Suppressing PEDOT:PSS Doping-Induced Interfacial Recombination Loss in Perovskite Solar Cells

PEDOT: PSS is widely used as a hole transport layer (HTL) in perovskite solar cells (PSCs) due to its facile processability, industrial scalability, and commercialization potential. However, PSCs utilizing PEDOT: PSS suffer from strong recombination losses compared to other organic HTLs. This results in lower opencircuit voltage (V-OC) and power conversion efficiency (PCE). Most studies focus on doping PEDOT:PSS to improve charge extraction, but it has been suggested that a high doping level can cause strong recombination losses. Herein, we systematically dedope PEDOT: PSS with aqueous NaOH, raising its Fermi level by up to 500 meV, and optimize its layer thickness in p-i-n devices.

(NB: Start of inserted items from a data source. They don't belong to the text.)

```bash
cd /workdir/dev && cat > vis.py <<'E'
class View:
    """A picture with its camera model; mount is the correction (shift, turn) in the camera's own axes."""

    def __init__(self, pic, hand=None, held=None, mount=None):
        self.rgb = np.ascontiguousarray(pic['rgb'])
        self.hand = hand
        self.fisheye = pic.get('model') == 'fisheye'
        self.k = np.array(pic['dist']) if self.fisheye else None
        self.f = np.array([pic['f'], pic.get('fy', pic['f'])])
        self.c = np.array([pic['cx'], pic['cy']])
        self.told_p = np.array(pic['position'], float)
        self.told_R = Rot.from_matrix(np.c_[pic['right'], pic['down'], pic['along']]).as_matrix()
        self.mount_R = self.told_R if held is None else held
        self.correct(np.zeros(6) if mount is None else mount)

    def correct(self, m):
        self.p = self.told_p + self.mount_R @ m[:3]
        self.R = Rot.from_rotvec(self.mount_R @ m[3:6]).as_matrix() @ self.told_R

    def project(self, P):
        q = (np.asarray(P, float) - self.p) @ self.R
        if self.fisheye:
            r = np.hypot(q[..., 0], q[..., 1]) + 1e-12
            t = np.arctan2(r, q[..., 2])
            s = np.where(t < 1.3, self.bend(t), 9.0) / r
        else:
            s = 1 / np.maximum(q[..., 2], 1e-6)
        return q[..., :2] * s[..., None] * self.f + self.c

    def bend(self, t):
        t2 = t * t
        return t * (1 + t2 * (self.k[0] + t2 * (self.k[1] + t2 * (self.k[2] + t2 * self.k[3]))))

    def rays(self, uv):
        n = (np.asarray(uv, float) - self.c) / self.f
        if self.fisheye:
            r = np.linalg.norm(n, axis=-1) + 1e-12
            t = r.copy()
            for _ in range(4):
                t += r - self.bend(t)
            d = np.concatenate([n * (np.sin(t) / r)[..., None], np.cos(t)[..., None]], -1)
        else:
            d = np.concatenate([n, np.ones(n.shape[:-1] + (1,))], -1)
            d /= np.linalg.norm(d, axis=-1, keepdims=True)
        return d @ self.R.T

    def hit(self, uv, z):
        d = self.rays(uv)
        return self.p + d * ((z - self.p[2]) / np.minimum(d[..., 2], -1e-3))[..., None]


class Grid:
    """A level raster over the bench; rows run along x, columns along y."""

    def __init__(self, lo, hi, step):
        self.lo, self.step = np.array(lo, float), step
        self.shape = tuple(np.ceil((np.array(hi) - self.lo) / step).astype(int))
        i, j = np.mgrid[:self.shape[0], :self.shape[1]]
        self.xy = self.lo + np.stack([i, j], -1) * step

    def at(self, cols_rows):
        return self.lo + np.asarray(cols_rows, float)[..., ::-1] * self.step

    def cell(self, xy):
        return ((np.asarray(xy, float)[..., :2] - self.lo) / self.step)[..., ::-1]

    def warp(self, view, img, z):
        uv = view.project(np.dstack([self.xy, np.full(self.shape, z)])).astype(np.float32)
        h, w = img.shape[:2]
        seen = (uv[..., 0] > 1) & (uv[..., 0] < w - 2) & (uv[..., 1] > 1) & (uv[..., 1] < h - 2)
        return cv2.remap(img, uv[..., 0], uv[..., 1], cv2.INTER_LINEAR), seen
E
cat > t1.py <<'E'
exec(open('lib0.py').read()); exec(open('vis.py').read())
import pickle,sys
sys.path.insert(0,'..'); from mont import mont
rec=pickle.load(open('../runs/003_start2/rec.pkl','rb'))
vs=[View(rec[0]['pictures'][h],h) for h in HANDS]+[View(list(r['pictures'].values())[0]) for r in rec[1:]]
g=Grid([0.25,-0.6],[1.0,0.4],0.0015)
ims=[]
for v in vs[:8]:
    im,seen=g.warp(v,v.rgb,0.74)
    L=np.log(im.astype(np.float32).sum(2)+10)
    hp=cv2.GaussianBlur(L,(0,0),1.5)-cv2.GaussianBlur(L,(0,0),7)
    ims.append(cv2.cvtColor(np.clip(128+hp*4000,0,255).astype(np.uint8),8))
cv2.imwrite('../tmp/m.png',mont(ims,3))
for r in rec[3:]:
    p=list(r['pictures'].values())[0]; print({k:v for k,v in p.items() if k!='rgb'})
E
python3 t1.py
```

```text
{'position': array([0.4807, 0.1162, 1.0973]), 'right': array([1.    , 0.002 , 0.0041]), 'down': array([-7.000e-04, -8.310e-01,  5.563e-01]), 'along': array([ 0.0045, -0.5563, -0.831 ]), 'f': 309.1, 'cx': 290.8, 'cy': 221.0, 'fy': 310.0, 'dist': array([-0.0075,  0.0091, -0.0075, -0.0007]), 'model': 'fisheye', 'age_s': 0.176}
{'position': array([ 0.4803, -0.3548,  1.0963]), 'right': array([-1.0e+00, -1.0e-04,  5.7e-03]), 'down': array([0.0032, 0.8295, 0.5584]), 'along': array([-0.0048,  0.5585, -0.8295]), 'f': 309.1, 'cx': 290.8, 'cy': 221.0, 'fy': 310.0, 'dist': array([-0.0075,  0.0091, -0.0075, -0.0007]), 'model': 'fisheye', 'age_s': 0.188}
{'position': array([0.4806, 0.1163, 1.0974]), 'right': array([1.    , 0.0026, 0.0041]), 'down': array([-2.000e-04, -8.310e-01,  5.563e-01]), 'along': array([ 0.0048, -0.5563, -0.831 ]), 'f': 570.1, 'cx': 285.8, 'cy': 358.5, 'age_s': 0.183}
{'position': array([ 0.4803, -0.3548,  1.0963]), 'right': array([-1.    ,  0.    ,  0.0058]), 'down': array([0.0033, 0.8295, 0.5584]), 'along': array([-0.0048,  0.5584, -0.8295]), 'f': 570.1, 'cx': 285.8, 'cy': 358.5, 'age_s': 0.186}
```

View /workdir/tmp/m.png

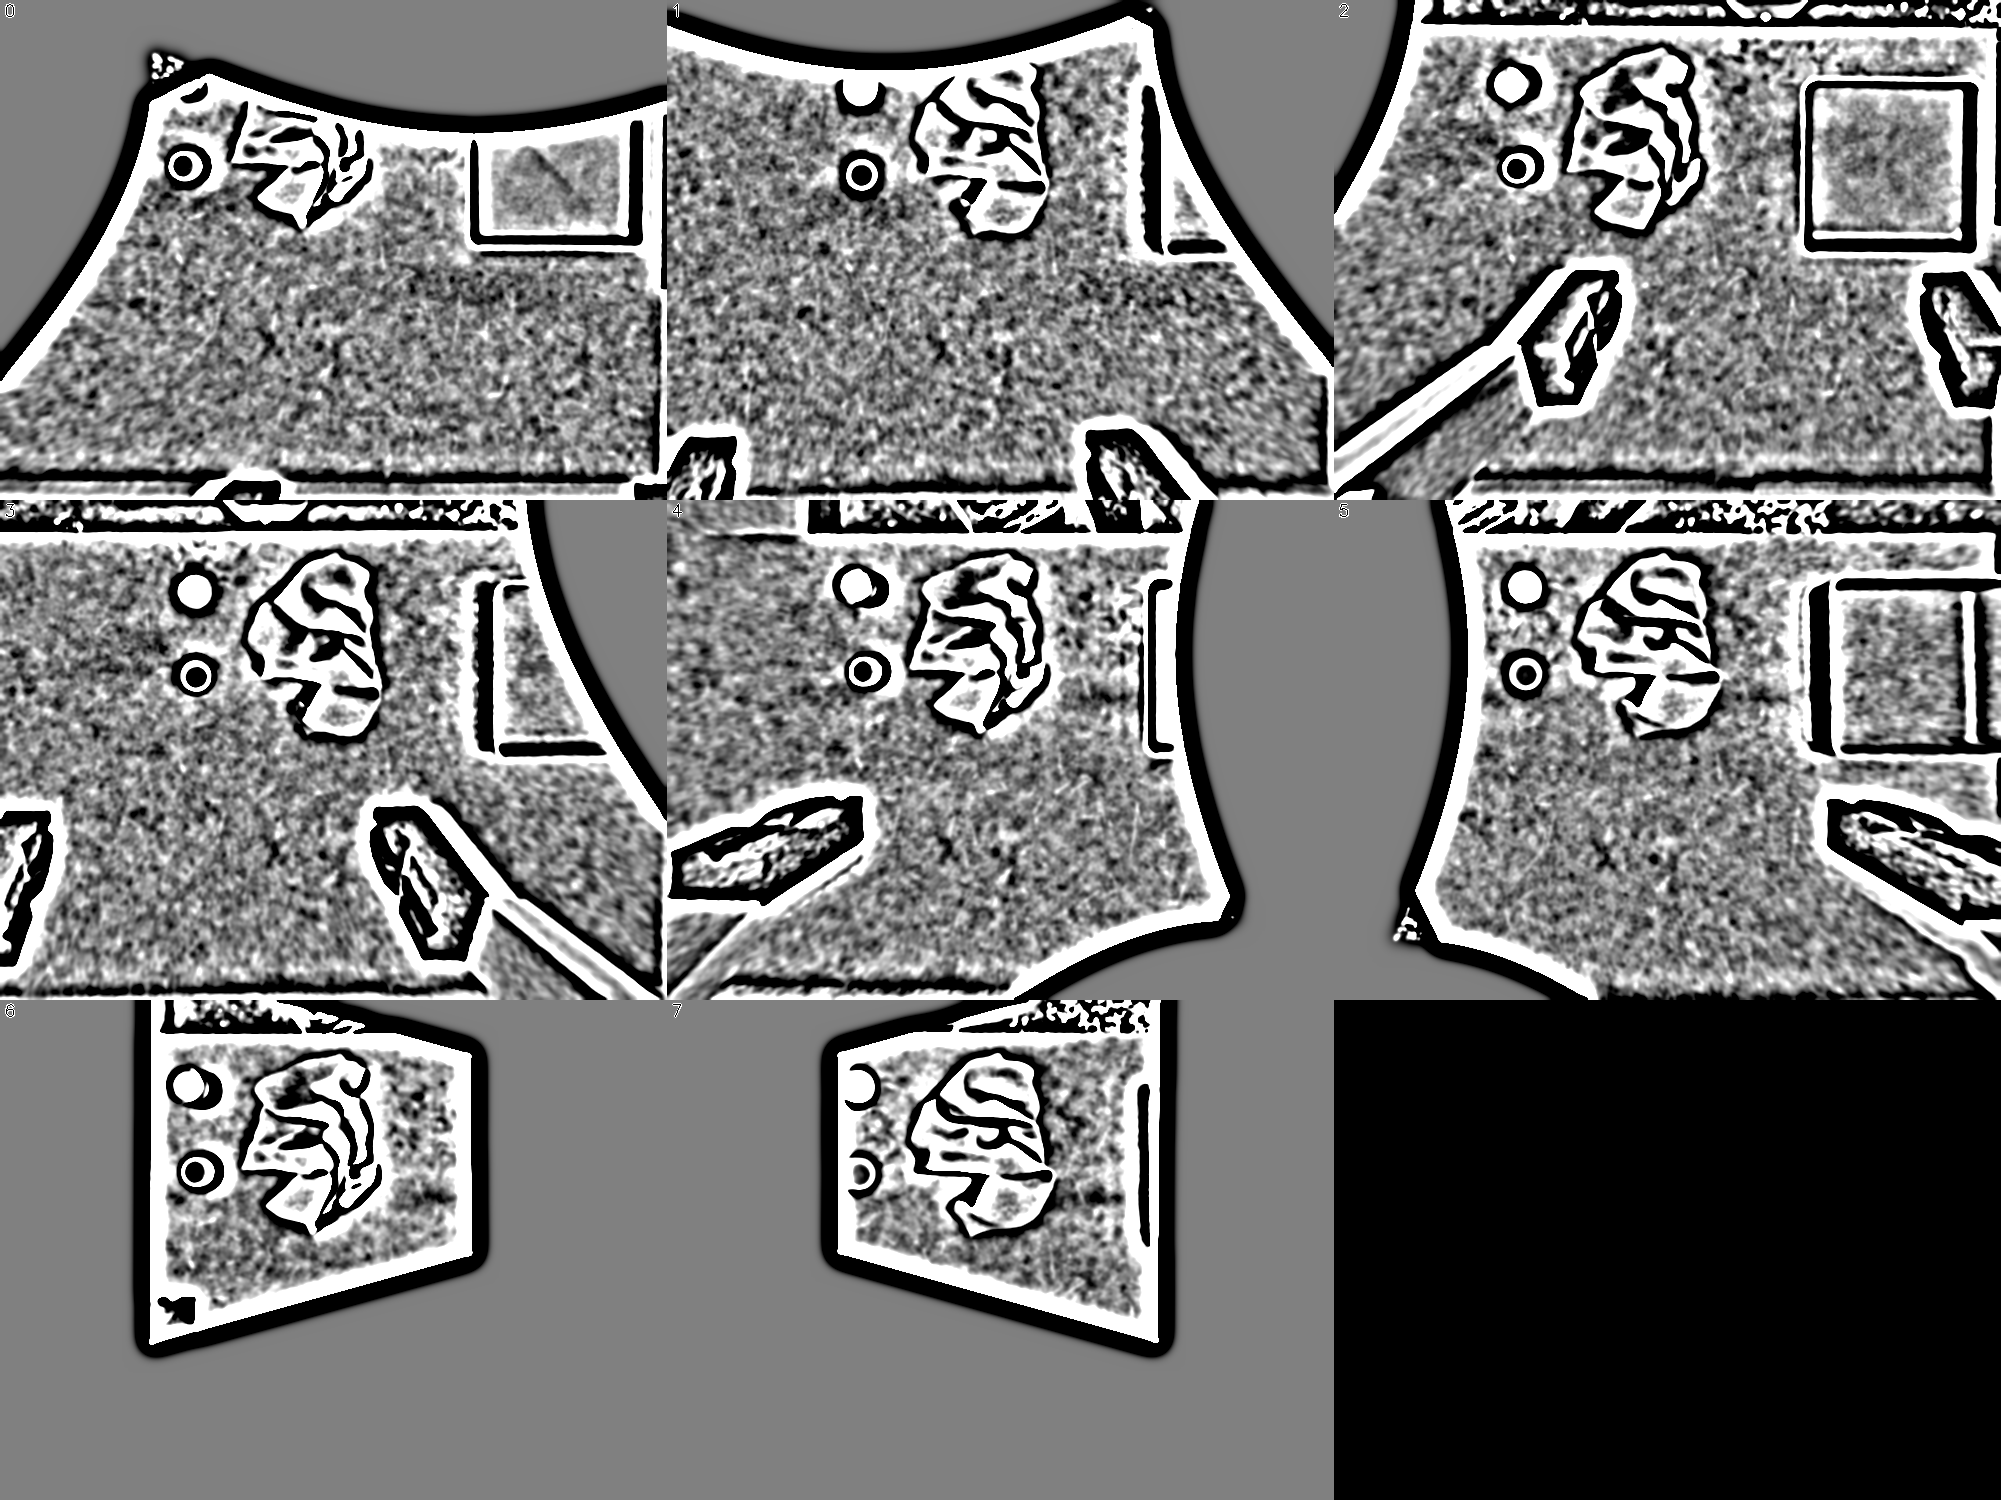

A significant reduction of recombination losses at the dedoped PEDOT:PSS/perovskite interface is evidenced by a longer photoluminescence lifetime and higher magnitude of surface photovoltage, leading to an increased device V-OC, fill factor, and PCE. These results provide insights into the relationship between doping level of HTLs and interfacial charge carrier recombination losses.

Automated summary

PEDOT: PSS is widely used in perovskite solar cells as a hole transport layer due to its processability, scalability, and commercialization potential. However, PSCs utilizing PEDOT: PSS suffer from recombination losses. In this study, dedoping PEDOT: PSS and optimizing its layer thickness improved the device's performance by reducing recombination losses at the interface.